Emergence of immunosuppressive LOX-1+ PMN-MDSC in septic shock and severe COVID-19 patients with acute respiratory distress syndrome.

机构信息

Hospices Civils de Lyon, Edouard Herriot Hospital, Immunology Laboratory, Lyon, France.

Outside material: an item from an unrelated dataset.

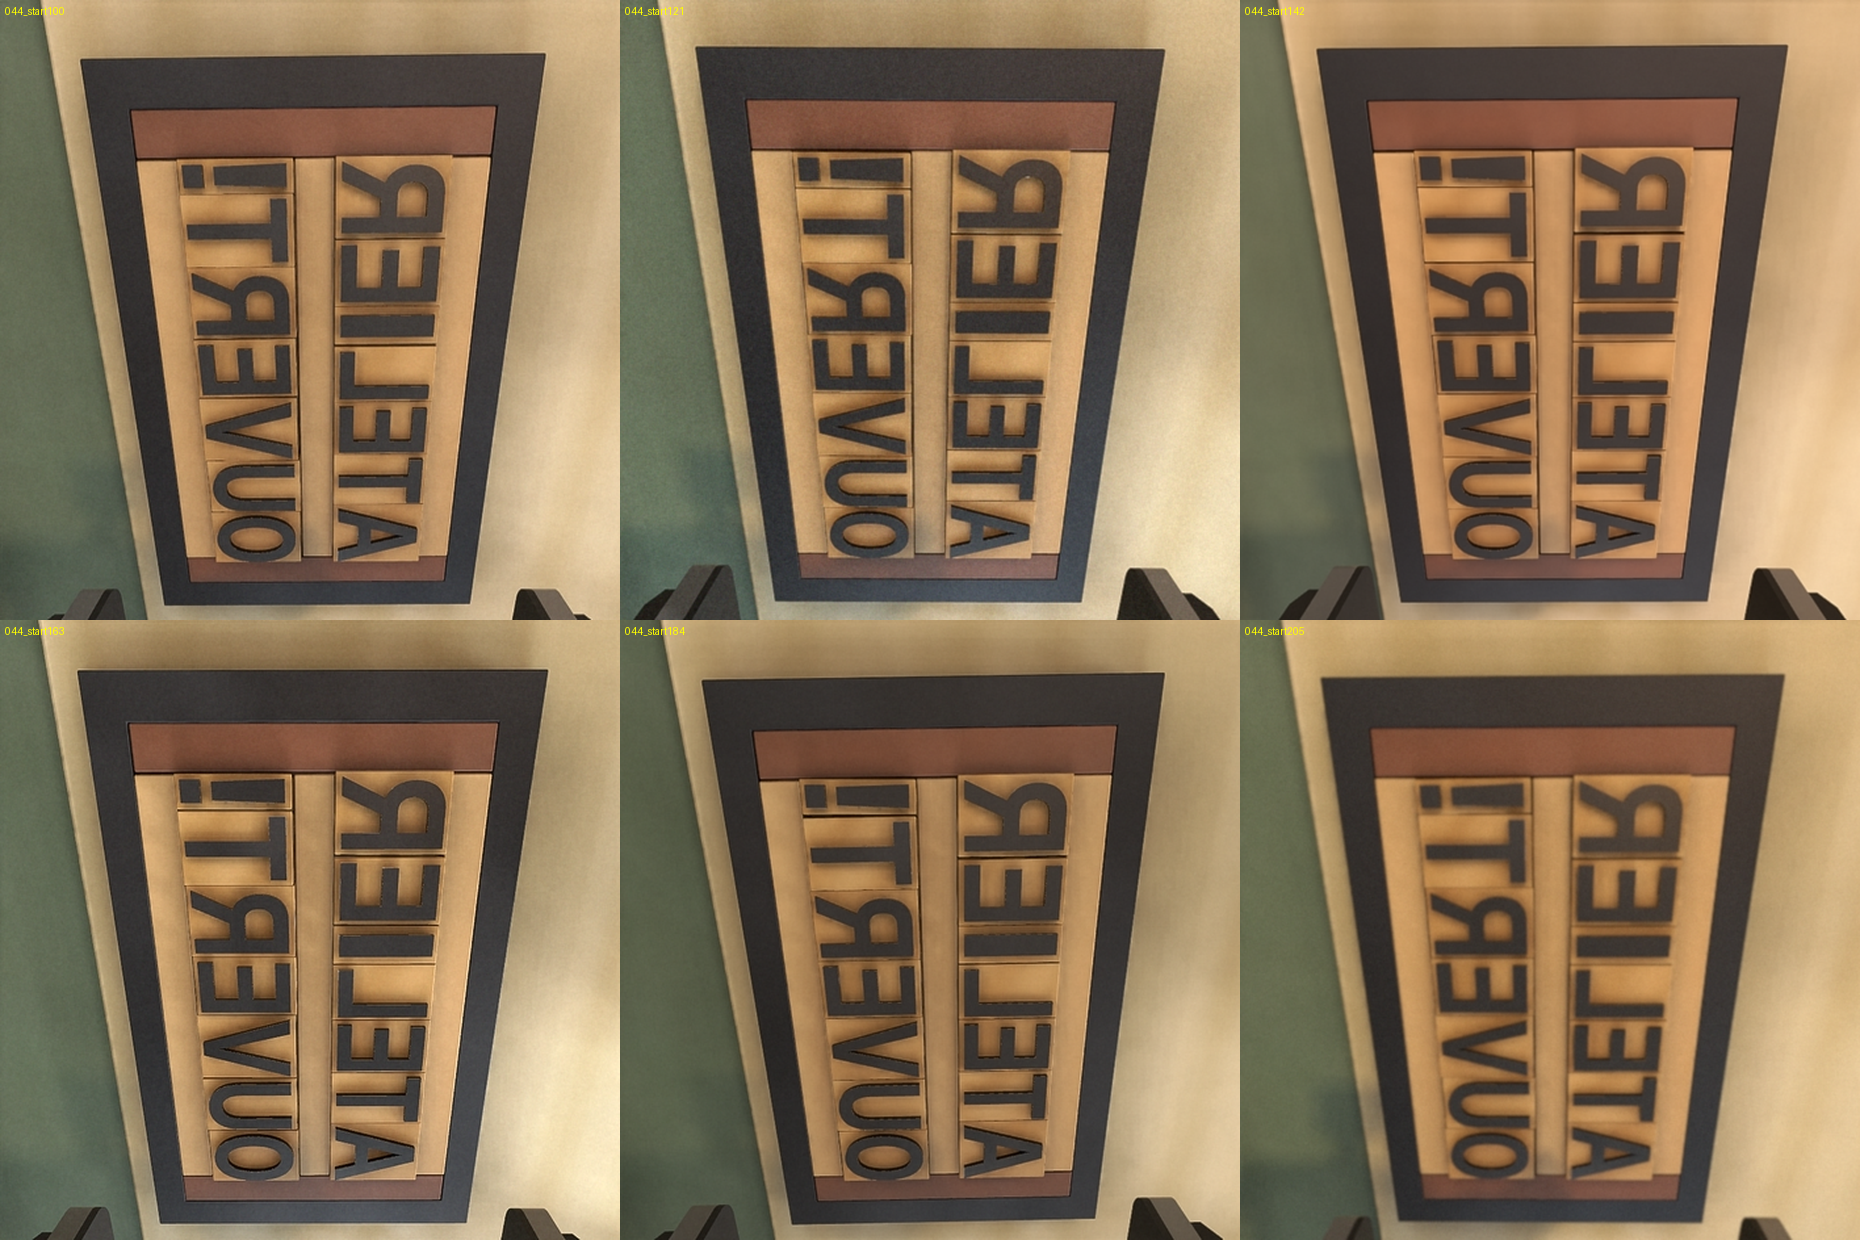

EA 7426 "Pathophysiology of Injury-Induced Immunosuppression" (Université Claude Bernard Lyon 1-Hospices Civils de Lyon-bioMérieux), Joint Research Unit HCL-bioMérieux, Lyon, France.

出版信息

J Leukoc Biol. 2022 Feb;111(2):489-496. doi: 10.1002/JLB.4COVBCR0321-129R. Epub 2021 Apr 28.

Abstract

Myeloid-derived suppressor cells (MDSC) are a heterogeneous population of immature myeloid cells with immunosuppressive properties. In cancer patients, the expression of lectin-type oxidized LDL receptor 1 (LOX-1) on granulocytic MDSC identifies a subset of MDSC that retains the most potent immunosuppressive properties. The main objective of the present work was to explore the presence of LOX-1+ MDSC in bacterial and viral sepsis. To this end, whole blood LOX-1+ cells were phenotypically, morphologically, and functionally characterized. They were monitored in 39 coronavirus disease-19 (COVID-19, viral sepsis) and 48 septic shock (bacterial sepsis) patients longitudinally sampled five times over a 3 wk period in intensive care units (ICUs). The phenotype, morphology, and immunosuppressive functions of LOX-1+ cells demonstrated that they were polymorphonuclear MDSC. In patients, we observed the significant emergence of LOX-1+ MDSC in both groups. The peak of LOX-1+ MDSC was 1 wk delayed with respect to ICU admission. In COVID-19, their elevation was more pronounced in patients with acute respiratory distress syndrome. The persistence of these cells may contribute to long lasting immunosuppression leaving the patient unable to efficiently resolve infections.

摘要

髓系来源的抑制性细胞(MDSC)是一群具有免疫抑制特性的不成熟髓系细胞。在癌症患者中,粒细胞 MDSC 上凝集素型氧化型 LDL 受体 1(LOX-1)的表达鉴定出了具有最强免疫抑制特性的 MDSC 亚群。本研究的主要目的是探讨 LOX-1+ MDSC 在细菌性和病毒性脓毒症中的存在。为此,我们对全血 LOX-1+细胞进行了表型、形态和功能特征分析。我们在 ICU 中对 39 例冠状病毒病-19(COVID-19,病毒性脓毒症)和 48 例感染性休克(细菌性脓毒症)患者进行了监测,在 3 周内进行了 5 次纵向采样。LOX-1+细胞的表型、形态和免疫抑制功能表明它们是多形核 MDSC。在患者中,我们观察到两组均出现显著的 LOX-1+ MDSC 。与 ICU 入院相比,LOX-1+ MDSC 的峰值延迟了 1 周。在 COVID-19 中,急性呼吸窘迫综合征患者的 LOX-1+ MDSC 升高更为明显。这些细胞的持续存在可能导致长期的免疫抑制,使患者无法有效地解决感染。